In spite of the heavy workload at the hospital, Hagen continued his entomological studies. He published several papers on dragonflies as a result of his close collaboration with Edmond de Sélys Longchamps. They remained collaborators even after Hagen emigrated to America. Hagen also published the Monographie des Termites from 1855 to 1860. This detailed study of termites was called "a masterpiece of original work".

In 1856, Hagen met the Russian entomologist, Carl Robert Osten-Sacken. Osten-Sacken convinced Hagen to make a study of the Neuroptera of North America and sent him large collections of material, including insects he had collected in the American West. In 1861 Hagen published the resulting Synopsis of the Neuroptera of North America. In addition to his work on living Neuroptera, Hagen made important and pioneering studies of extinct Neuroptera, especially the Mesozoic European species found trapped in amber. One of his best known works was Bibliotheca Entomologica. Published as two volumes in 1862 and 1863, it was an attempt to list all the publications on entomology up to 1862. For many years after publication it was considered one of the most accurate and complete scientific bibliographies available.

In spite of a busy medical practice and a full program of scientific studies, Hagen also found time to serve as a member of the school board and vice-president of the city council in Königsberg from 1863 to 1867. While holding these civic offices, he was invited by Louis Agassiz to come to Cambridge as assistant in entomology at the Museum of Comparative Zoology at Harvard. Agassiz had been encouraged in this idea by Osten-Sacken. Hagen accepted, and in 1867 he emigrated to the United States. In Cambridge he became curator of the museum's entomological collections and in 1870 he was named Professor of Entomology, becoming the first person in America to hold that title.

Hagen approached his new responsibilities with great energy. Under his direction the entire entomological collection was reorganized, cleaned and stored in new boxes and cabinets. The revitalized museum attracted significant new collections donated by some of America's leading entomologists. He is also credited with reversing the traditional flow of insect collections from America to Europe. In 1877 for example, Hermann Loew's collection of American Diptera in Berlin was repatriated to Cambridge.

Hagen was also an influential teacher at Harvard. Several of his students went on to become notable entomologists, including John Henry Comstock, Albert J. Cook, Herbert Osborn, Henry G. Hubbard, and Charles W. Woodworth.

He seldom made field trips, usually confining his travel to museums, libraries and universities. However, in 1882 he participated in a survey of insect pests along the Northern Pacific Railroad, traveling through Montana, California, Oregon and Washington.

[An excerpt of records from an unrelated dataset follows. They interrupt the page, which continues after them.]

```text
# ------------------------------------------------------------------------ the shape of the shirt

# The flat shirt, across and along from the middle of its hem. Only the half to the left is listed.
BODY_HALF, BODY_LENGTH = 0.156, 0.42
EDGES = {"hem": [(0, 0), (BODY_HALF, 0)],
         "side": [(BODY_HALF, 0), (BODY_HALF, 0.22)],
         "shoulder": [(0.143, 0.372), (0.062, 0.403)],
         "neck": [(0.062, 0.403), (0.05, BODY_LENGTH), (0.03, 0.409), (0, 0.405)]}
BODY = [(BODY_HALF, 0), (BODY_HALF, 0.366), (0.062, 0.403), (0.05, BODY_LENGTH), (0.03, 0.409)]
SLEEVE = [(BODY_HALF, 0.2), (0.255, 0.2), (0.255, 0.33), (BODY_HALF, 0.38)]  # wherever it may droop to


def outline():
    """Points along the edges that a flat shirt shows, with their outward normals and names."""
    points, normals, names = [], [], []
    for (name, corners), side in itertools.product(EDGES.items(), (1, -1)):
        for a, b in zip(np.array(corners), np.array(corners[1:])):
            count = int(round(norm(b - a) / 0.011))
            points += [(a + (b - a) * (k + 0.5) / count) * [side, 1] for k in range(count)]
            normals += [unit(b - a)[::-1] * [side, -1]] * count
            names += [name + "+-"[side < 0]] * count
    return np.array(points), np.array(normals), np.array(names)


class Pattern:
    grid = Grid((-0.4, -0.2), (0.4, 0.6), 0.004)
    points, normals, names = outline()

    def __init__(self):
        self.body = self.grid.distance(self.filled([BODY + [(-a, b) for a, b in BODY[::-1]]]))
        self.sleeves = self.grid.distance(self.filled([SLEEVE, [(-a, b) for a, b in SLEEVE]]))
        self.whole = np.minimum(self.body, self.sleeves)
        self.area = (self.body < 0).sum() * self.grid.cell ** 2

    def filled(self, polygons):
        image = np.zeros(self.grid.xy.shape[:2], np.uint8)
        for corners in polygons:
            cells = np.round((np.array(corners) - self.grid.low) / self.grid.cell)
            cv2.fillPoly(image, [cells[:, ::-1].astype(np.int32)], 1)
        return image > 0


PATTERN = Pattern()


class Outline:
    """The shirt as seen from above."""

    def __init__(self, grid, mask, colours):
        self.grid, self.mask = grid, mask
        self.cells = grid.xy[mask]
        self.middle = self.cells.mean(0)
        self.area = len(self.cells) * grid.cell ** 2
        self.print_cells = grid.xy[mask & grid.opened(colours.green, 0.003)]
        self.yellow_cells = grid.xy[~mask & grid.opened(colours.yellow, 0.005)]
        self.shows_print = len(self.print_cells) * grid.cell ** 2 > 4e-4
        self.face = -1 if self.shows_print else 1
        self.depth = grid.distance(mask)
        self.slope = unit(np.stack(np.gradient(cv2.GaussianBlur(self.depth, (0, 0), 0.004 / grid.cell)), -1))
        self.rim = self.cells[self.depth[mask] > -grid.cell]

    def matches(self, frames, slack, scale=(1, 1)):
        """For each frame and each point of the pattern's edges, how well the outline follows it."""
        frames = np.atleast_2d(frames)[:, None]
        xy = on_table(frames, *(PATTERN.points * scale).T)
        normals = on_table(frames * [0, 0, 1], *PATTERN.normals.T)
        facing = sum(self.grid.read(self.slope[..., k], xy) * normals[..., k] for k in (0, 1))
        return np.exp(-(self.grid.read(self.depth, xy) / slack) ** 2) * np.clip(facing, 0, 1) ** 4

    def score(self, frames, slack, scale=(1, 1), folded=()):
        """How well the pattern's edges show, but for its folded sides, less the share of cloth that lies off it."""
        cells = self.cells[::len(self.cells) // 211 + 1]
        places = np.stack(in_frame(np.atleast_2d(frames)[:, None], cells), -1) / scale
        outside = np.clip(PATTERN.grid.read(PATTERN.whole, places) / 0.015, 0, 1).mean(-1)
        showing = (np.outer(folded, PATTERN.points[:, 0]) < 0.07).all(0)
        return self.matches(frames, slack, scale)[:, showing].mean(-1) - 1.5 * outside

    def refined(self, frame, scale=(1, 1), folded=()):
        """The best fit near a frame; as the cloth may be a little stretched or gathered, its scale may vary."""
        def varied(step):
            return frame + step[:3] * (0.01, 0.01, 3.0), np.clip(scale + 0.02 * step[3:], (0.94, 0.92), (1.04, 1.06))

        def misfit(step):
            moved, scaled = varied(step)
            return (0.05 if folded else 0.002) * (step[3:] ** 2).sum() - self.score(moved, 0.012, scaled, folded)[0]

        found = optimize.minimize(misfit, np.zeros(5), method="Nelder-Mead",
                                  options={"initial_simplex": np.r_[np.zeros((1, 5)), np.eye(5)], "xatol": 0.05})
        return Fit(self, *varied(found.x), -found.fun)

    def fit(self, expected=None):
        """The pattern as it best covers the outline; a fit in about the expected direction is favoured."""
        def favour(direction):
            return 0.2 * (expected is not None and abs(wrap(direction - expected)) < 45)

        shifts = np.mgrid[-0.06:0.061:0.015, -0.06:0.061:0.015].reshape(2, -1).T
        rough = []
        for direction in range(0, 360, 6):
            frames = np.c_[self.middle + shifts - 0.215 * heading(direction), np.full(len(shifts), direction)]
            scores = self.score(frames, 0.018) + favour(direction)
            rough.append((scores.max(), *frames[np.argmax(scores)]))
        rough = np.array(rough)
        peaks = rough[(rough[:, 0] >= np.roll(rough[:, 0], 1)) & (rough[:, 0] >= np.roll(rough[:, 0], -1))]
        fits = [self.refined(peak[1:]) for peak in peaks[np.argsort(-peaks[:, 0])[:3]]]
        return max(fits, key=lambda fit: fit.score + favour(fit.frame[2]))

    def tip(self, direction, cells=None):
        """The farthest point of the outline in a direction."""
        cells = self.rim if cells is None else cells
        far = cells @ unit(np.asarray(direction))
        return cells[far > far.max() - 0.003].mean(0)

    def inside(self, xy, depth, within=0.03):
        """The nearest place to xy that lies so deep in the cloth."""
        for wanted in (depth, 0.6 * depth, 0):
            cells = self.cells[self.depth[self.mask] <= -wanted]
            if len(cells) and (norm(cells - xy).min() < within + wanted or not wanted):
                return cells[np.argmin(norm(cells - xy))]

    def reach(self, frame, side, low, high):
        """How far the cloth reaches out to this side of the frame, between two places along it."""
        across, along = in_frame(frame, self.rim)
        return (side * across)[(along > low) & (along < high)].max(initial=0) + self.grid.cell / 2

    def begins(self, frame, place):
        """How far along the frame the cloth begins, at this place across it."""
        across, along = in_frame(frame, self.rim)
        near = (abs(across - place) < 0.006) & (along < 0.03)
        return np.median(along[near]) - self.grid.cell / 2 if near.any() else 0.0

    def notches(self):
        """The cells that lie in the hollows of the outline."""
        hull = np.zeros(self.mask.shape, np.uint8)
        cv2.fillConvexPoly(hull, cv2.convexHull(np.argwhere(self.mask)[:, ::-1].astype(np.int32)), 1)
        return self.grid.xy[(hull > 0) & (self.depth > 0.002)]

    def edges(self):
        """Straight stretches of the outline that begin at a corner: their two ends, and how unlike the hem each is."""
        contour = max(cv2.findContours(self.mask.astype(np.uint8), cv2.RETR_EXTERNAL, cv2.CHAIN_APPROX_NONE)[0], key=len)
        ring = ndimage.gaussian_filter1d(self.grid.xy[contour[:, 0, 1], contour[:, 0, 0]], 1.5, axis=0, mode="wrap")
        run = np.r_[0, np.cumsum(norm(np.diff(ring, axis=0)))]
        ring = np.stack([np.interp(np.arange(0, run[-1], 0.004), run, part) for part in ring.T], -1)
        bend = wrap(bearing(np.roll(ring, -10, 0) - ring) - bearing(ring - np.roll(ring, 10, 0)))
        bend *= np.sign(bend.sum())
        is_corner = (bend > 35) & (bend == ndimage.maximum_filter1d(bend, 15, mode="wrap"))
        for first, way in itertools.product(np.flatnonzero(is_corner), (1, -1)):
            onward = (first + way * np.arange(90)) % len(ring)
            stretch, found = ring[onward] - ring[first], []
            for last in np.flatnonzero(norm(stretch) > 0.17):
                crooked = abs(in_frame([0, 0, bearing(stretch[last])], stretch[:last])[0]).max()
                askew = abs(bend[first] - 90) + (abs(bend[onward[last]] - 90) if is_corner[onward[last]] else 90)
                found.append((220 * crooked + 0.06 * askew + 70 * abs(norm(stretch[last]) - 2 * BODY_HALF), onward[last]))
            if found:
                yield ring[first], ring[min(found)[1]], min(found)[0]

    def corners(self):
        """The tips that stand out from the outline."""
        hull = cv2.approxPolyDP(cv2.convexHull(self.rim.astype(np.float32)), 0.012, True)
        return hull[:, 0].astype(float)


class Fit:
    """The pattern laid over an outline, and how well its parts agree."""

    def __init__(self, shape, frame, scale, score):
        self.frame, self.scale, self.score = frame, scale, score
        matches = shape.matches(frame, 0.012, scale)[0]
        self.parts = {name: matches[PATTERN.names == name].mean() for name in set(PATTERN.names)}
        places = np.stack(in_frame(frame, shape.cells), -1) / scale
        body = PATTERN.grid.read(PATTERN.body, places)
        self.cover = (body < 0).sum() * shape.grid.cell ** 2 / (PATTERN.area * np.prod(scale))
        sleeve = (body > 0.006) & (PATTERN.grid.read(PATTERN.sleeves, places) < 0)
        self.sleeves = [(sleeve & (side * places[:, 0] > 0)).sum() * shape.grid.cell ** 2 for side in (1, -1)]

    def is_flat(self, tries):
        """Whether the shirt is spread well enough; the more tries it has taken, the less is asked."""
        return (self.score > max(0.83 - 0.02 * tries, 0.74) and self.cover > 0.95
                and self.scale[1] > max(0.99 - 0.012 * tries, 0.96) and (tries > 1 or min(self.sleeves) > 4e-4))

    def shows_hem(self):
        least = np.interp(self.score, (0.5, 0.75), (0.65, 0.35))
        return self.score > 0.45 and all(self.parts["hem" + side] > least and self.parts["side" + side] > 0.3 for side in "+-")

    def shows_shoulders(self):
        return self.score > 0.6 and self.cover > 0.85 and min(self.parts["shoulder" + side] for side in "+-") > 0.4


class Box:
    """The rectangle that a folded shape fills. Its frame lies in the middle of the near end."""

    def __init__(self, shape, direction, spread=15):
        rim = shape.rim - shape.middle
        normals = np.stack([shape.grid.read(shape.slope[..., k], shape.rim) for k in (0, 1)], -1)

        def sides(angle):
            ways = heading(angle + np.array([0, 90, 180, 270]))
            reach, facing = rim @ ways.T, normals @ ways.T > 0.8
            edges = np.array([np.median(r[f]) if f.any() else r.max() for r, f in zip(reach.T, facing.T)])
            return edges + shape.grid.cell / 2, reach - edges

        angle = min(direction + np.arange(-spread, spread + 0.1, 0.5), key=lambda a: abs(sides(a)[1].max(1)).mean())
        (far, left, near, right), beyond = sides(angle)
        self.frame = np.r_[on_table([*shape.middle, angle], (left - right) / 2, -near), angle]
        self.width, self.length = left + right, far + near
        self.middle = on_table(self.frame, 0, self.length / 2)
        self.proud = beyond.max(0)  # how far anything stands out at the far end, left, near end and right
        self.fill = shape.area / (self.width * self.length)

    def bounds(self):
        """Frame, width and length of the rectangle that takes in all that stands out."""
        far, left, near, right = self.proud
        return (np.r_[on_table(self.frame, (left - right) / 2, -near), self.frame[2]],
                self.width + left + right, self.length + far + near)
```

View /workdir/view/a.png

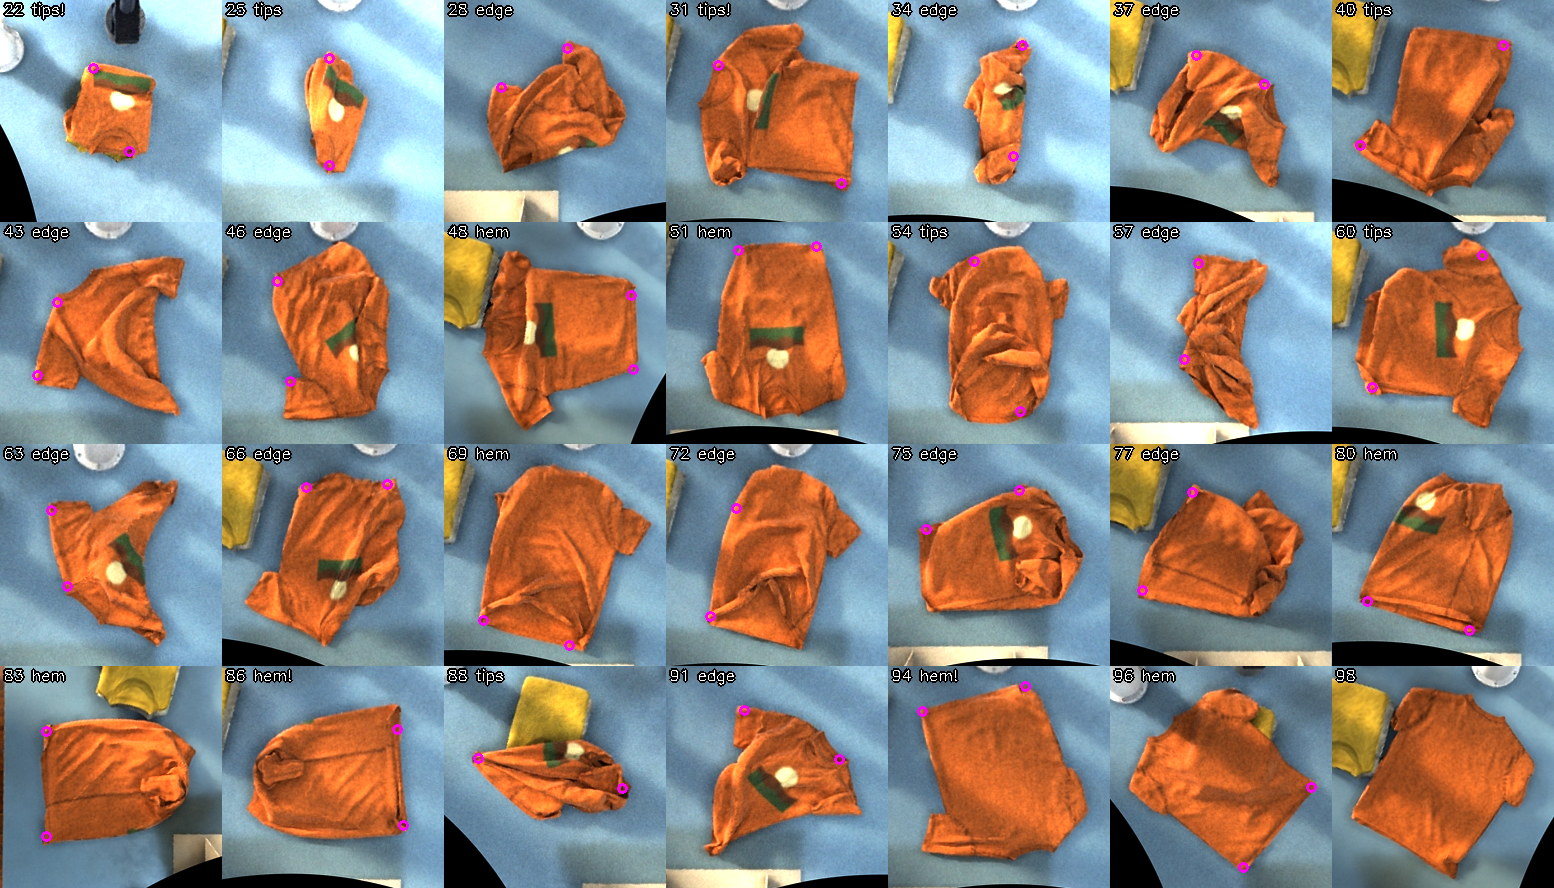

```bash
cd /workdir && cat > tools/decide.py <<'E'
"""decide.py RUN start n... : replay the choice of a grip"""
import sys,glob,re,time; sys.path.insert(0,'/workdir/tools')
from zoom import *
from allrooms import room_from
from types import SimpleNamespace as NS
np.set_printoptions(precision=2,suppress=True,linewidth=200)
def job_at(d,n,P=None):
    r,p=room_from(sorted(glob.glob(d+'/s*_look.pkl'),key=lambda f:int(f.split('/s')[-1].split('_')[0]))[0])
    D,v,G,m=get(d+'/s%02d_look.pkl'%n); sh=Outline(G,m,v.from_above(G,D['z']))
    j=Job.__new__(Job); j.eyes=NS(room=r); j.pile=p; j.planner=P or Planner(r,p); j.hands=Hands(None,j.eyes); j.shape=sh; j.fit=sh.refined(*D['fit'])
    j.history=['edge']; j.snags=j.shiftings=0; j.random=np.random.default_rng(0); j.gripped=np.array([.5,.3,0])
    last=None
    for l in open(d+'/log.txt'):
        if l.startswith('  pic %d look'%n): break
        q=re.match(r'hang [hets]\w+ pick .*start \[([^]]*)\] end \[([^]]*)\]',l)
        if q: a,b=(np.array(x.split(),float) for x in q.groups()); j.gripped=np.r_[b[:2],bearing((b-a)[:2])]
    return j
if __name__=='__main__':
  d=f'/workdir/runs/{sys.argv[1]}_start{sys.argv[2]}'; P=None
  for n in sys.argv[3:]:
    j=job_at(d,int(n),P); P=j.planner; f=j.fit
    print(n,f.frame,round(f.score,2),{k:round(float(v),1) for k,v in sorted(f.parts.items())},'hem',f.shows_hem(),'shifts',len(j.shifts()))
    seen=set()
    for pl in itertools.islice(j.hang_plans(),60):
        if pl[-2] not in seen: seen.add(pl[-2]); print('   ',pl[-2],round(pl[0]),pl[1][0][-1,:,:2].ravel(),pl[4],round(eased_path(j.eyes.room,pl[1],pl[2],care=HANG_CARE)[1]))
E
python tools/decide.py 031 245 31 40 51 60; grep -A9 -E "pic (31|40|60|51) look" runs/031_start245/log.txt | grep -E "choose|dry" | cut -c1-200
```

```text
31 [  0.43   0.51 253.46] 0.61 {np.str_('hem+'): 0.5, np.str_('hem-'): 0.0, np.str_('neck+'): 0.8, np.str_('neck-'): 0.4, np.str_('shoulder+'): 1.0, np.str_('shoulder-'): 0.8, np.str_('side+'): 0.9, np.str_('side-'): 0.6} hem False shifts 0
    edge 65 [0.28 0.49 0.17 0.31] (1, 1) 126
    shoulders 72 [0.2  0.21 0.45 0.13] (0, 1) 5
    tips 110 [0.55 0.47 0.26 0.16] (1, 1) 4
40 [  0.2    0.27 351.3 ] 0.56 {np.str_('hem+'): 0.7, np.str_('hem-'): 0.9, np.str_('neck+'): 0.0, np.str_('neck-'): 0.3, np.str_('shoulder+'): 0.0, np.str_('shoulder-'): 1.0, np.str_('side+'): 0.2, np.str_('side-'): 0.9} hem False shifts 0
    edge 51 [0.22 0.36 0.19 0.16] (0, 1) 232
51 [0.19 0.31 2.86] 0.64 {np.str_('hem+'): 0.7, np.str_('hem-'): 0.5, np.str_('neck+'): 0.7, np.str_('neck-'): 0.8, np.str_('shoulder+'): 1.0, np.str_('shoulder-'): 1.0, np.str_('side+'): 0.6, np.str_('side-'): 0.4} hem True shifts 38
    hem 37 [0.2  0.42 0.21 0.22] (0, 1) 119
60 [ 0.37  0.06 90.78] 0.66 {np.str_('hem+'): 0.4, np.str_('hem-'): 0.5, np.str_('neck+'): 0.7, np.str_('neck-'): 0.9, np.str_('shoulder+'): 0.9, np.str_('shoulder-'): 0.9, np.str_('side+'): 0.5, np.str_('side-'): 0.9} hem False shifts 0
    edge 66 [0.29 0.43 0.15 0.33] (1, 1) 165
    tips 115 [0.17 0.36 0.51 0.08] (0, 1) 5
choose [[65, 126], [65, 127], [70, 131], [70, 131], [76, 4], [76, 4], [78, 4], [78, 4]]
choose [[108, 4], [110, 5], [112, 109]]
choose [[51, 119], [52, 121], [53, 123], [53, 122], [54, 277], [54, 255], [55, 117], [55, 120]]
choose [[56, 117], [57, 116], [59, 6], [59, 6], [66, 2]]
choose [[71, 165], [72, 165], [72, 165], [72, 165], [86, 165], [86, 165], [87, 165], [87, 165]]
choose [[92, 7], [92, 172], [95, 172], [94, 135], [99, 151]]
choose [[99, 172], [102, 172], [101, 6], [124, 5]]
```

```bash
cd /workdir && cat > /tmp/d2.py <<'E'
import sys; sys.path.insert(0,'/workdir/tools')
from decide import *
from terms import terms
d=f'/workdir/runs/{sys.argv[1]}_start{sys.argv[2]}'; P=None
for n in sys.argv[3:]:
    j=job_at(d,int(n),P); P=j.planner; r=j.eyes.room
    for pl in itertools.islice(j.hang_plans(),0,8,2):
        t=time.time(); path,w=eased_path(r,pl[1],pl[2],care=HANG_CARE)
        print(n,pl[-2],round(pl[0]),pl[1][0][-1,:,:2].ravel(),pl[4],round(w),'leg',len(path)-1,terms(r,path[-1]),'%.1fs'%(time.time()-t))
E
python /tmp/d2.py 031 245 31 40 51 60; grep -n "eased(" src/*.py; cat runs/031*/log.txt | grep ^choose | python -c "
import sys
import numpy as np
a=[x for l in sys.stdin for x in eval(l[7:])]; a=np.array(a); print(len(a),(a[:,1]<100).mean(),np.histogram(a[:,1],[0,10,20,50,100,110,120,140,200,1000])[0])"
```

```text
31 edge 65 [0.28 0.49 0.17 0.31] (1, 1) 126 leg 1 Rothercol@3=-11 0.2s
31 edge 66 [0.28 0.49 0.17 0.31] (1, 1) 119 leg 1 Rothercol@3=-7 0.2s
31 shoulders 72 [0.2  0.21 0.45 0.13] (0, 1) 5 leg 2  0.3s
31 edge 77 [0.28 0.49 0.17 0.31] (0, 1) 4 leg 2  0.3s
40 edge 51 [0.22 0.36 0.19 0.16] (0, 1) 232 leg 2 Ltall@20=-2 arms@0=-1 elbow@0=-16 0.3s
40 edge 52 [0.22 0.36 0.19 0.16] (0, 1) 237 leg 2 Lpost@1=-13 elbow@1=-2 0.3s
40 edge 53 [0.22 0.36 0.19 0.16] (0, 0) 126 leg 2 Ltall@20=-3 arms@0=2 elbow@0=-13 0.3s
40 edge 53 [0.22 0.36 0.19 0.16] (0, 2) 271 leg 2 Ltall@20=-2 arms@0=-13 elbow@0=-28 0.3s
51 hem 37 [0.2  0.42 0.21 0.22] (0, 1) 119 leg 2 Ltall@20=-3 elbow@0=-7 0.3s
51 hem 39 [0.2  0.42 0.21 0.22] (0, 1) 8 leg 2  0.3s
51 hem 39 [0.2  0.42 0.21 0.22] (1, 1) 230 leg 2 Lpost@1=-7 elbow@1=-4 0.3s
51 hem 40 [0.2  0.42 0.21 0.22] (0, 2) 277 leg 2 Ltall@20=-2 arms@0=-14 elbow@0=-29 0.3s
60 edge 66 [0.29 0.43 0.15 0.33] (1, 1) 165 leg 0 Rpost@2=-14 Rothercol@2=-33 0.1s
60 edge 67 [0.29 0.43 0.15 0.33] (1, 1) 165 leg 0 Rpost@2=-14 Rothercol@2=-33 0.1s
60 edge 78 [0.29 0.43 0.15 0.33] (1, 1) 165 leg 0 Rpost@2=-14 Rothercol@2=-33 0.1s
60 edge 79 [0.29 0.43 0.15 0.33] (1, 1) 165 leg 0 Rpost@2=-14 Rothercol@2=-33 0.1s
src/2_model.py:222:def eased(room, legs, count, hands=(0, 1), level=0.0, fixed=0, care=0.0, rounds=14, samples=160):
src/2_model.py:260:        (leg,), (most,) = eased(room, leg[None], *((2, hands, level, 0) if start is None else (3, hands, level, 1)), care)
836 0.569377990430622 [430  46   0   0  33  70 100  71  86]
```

He was a member of several scientific societies including the American Academy of Arts and Sciences, the American Philosophical Society and the American Entomological Society. He founded the Cambridge Entomological Club. In 1863, he received the honorary degree of Ph.D. from the University of Königsberg.

==Works==
Hagen wrote over 400 articles, including:

- with Edmond de Sélys Longchamps. "Revue des odonates ou Libellules d'Europe." Mémoires de la Société Royale des Sciences de Liége 6:1-408 (1850).
- Monographie der Termiten (1855–1860).
- Synopsis of North American Neuroptera (1861). This work was written at the request of the Smithsonian Institution. Some of the terms used by Hagen were not well explained in this work. This was corrected by the Irish Entomologist Alexander Henry Haliday in 1857 in "Explanation of terms used by Dr Hagen in his synopsis of the British Dragon-flies," Entomologists' Annual 164-15, Fig.
- Bibliotheca Entomologica (1862–1863). This work, listing all entomological literature up to 1862, was found in all the major entomology libraries. It was the "entomologist's bible.".